The entire point of ordering an appraisal is to be more certain of the value of a property. It makes sense that if you’re going to order an appraisal, to look for reports that will reduce your risk. There are some simple things you can do to reduce the potential for claims due to faulty reports.
When the valuation comes in low, it not only undercuts the potential returns by limiting potential financing, it also creates complications with buyers, sellers, and agents who will call to complain about the report. For many parties to the transaction, including real estate professionals, a low valuation can mean a lost buyer and failed escrow if the buyer doesn’t have the funds to cover the difference between the purchase price and appraised value.
High Real Estate Appraisals
High valuations are the potentially more disastrous outcome of an inaccurate appraisal. If the value comes in higher than expected, look at the comp selection and the particular neighborhoods that the comparables are located in. If the appraiser isn’t familiar with the community, or hasn’t actually seen the community, comparables may not accurately reflect the economic factors influencing our subject. Although a comparable is similar in square footage, stories, or age, it may be in a more desirable community, or be in better condition. Check that the adjustments to the comparables are cumulatively negative when they are marked as superior to the subject, and positive when inferior.
Lack of Local Expertise
Appraisers without local knowledge will miss important market factors influencing the value of the property, both positively and negatively. It’s important that an appraiser have several years of experience in a particular market before being relied upon to provide the highest-level reports. As the real estate market’s cycle is long in scale, it takes years for a professional to understand market trends and how current conditions will precipitate future growth or decline. National appraisal management firms will often send an appraiser hundreds of miles if they don’t have a local appraisers on the roster (without mentioning the fact to clients).
Incorrect or Incomplete Valuation Approach
Are we taking the correct approach here?
I mean the comparison, income, and cost approaches to be clear. What’s the best methodology for your particular property type? It’s a common error when a multifamily property appraisal neglects to provide an estimate of value based on the income. To make quality investment decisions, we need to understand metrics including the gross rent multiplier, capitalization rate, rent to income ratio, and what they mean for the potential value of the property. If the property represents a relatively high degree of risk, the appraiser must utilize a cap rate that is appropriate considering what is currently demanded by investors.
High risk equals a high rate and demands a lower price. Low risk and low cap rates yield higher values. The only way to know what the prevailing cap rate is, is by researching the market and analyzing the outcome of similar recent transactions. You could also ask local investors what cap rate they expect, but closed transactions speak louder than words (try both). The income approach to valuation utilizes the cap rate and the annual net operating income to estimate the value. For properties that generate rental cash flow and are non-owner occupied, it is prudent to consider the income’s effect on value.
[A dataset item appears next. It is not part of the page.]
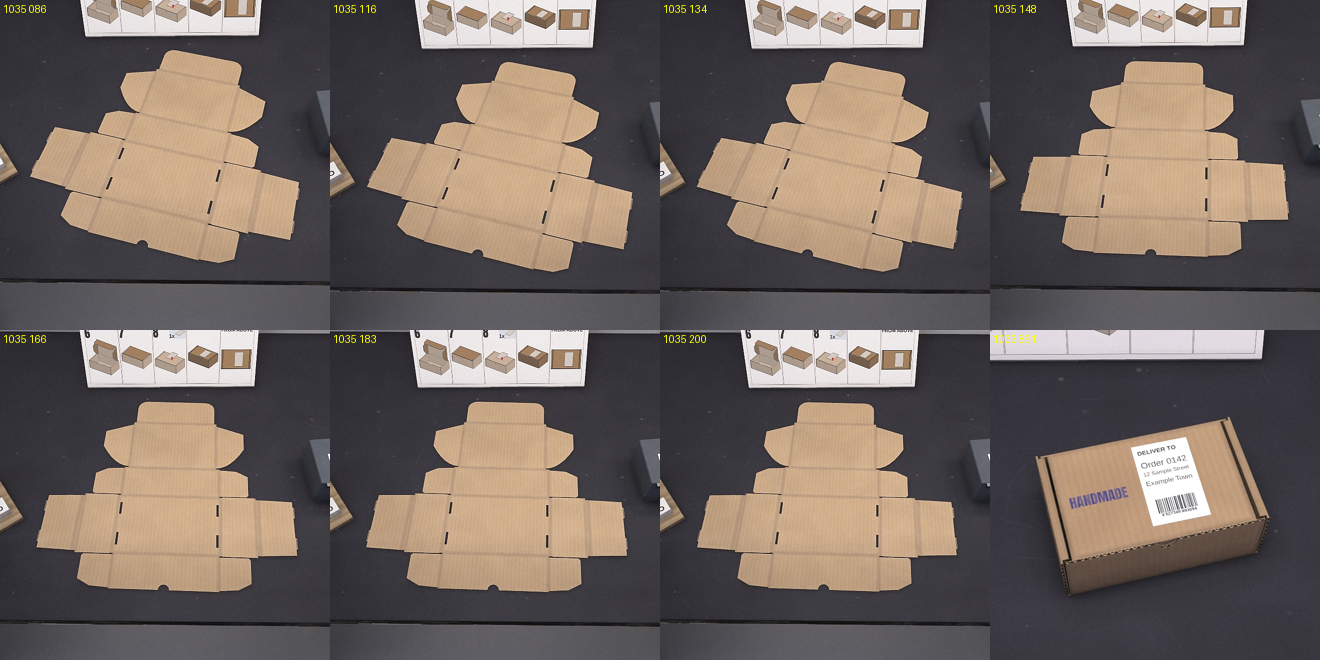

Neglecting to Adjust for Appreciation or Decline
It could be that the reason for the mysterious valuation result is a failure to adjust for fluctuations in market value. If the market absorption rate is less than 2 months, it’s a good signal that the market is moving quickly and adjustments for appreciation are in order. In the case of a declining market, adjustments for depreciation give a more accurate valuation. Also take a look at the adjustments to make sure that each makes senses and helps narrow the likely window of value. If the adjustments are excessive, it may indicate that the comparable is too dissimilar to be suitable for the report.